I would've felt bad for the king, but a singular question consumed me in the moment. "Then why would you bring people here?"
"You're a fool if you think being king is to have absolute power."
"You mean It controls you," I said, curbing my instinct to call the Marrow Witch by name. "But you have power over the others, and that's what I need."
"You're a maiden. Perhaps a more vociferous one, but a maiden nonetheless."
I stepped into the darkness further. "Demon blood runs through my veins."

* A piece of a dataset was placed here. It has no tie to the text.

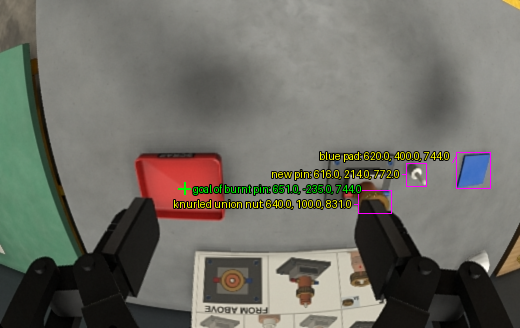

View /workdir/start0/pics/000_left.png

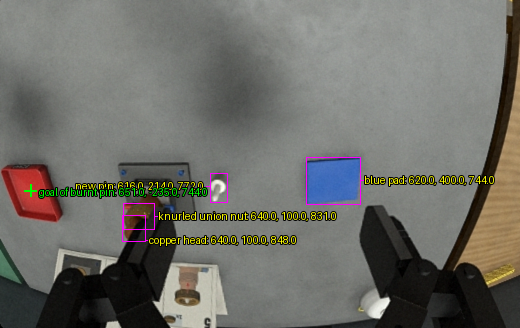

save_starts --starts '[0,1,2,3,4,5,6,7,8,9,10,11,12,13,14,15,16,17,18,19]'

"You are a February maple tree, sweet with untapped power, yes," he agreed, and with that came a tremendous, rattling sigh. "But you're also a woman. You are by definition what we hunt."
"I didn't have a choice in coming here, but I am making my decision now. I want to hunt."
Nails scraped against what I imagined was his beak, a slow, thoughtful scratch that ended in another deep breath. "I have heard this story before, and I will give you the same answer as I did her. You may have proper clothes and a weapon of your choosing. If you can survive a night in the Malumbrian Oaks, I will consider your request as I considered the one before."
"Done!" I exclaimed, happier than I should've been at the prospect of proving myself in an unknown forest.
"Leave me now."
"But I don't know where—"
"A lady finds her own way." The tongue lashed my cheek so quick I stumbled backward. The king laughed. "A smart lady will not make a show of it."
"Ass," I muttered, earning a raspy chuckle as I wandered through the dark, fingers out, inching my way to a wall. I followed the curved, cold stone until wood and an iron handle met my hand. The door opened into a dimly lit staircase, one that spiraled a thousand tiny stairs down, or so it seemed.
As I closed the door behind me, a sudden jerk wrenched away my consciousness. I saw my mother, closing my bedroom door, walking past my sculptures and easel and the Lord of the Rings figurines I'd balanced carefully on my headboard. In the dark she pulled apart my sheets and curled beneath them, shivering, sobbing.
"Mom?" I called.
I reached out to touch her, saw her strained face pause in a moment of confusion, saw my name form on her lips, and then I was sitting on the stairs, tears glistening on my cheeks.